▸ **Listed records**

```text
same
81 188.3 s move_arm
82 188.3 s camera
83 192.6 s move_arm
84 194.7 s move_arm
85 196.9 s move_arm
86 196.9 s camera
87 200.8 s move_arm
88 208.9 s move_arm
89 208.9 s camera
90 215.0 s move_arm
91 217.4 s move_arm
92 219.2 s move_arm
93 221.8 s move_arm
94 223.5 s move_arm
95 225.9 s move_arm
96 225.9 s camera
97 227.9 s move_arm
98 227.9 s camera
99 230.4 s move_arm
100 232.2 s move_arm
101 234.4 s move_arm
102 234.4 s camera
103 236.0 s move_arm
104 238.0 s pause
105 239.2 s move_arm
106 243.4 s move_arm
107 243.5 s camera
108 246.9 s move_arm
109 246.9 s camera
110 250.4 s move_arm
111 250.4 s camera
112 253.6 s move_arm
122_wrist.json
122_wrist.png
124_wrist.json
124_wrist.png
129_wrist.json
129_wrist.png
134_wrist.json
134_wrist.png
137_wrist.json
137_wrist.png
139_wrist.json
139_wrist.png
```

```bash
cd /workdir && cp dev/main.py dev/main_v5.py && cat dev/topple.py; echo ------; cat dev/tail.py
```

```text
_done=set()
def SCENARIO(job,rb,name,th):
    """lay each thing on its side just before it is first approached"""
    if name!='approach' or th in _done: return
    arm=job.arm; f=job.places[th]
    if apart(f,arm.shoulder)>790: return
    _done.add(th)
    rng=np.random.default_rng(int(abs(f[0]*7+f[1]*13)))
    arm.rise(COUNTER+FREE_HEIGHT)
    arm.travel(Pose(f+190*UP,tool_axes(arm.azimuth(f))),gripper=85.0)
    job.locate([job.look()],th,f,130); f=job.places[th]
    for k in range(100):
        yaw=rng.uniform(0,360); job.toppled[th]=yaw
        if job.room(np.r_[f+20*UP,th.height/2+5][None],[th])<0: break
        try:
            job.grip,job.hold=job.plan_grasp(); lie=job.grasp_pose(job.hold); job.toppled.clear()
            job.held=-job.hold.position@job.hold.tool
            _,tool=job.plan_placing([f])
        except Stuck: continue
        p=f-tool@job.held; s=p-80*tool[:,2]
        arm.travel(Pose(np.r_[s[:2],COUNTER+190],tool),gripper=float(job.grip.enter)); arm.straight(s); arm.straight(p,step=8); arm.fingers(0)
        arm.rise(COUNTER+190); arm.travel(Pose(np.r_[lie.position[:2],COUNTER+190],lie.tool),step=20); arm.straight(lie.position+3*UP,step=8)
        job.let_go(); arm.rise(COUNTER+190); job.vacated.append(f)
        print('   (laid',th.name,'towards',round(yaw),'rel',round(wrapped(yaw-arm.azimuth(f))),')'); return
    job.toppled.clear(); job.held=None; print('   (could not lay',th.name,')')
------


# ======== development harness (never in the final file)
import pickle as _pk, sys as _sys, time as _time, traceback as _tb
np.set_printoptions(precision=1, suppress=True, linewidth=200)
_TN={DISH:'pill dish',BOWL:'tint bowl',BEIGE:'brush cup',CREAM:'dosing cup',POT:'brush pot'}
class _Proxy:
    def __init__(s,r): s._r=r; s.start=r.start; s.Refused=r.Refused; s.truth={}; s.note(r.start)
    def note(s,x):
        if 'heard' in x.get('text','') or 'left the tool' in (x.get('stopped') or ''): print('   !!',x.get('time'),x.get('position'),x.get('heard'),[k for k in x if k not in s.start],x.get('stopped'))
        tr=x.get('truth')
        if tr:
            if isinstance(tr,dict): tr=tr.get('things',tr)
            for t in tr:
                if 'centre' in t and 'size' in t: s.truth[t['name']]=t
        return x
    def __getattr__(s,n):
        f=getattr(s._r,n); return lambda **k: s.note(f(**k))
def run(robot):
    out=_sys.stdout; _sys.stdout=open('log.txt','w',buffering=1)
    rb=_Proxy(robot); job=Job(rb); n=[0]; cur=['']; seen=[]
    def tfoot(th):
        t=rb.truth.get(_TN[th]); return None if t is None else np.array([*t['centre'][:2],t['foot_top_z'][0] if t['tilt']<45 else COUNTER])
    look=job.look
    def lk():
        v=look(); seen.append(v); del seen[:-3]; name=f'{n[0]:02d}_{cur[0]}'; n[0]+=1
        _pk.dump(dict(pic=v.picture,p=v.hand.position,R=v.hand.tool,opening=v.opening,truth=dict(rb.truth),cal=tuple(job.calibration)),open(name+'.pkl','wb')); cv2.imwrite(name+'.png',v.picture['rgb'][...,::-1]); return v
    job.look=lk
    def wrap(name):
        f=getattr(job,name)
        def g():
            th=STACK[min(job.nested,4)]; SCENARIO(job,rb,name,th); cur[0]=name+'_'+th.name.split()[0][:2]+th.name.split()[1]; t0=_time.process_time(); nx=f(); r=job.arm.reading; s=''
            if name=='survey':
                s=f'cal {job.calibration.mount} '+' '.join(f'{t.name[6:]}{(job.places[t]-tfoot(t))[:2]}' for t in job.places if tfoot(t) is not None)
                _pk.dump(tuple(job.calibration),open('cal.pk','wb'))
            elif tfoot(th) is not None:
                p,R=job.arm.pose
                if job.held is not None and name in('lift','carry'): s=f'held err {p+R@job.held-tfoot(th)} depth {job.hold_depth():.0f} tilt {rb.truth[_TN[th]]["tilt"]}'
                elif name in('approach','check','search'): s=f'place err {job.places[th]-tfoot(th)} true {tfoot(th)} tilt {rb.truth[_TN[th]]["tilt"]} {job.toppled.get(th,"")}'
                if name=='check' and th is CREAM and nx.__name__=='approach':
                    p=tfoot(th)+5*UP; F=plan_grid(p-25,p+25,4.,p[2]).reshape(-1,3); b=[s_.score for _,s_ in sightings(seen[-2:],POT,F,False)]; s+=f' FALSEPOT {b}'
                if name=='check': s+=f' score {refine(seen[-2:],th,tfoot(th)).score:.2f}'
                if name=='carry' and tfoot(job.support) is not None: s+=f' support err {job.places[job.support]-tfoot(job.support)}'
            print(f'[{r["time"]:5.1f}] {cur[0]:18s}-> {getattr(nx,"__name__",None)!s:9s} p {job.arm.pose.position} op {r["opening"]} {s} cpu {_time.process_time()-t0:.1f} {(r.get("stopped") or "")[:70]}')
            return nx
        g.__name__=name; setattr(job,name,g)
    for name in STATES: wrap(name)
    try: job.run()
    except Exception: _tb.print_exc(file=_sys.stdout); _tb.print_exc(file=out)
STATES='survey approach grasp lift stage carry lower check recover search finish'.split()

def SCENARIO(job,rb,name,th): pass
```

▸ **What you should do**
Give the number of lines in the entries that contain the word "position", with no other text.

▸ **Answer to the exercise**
5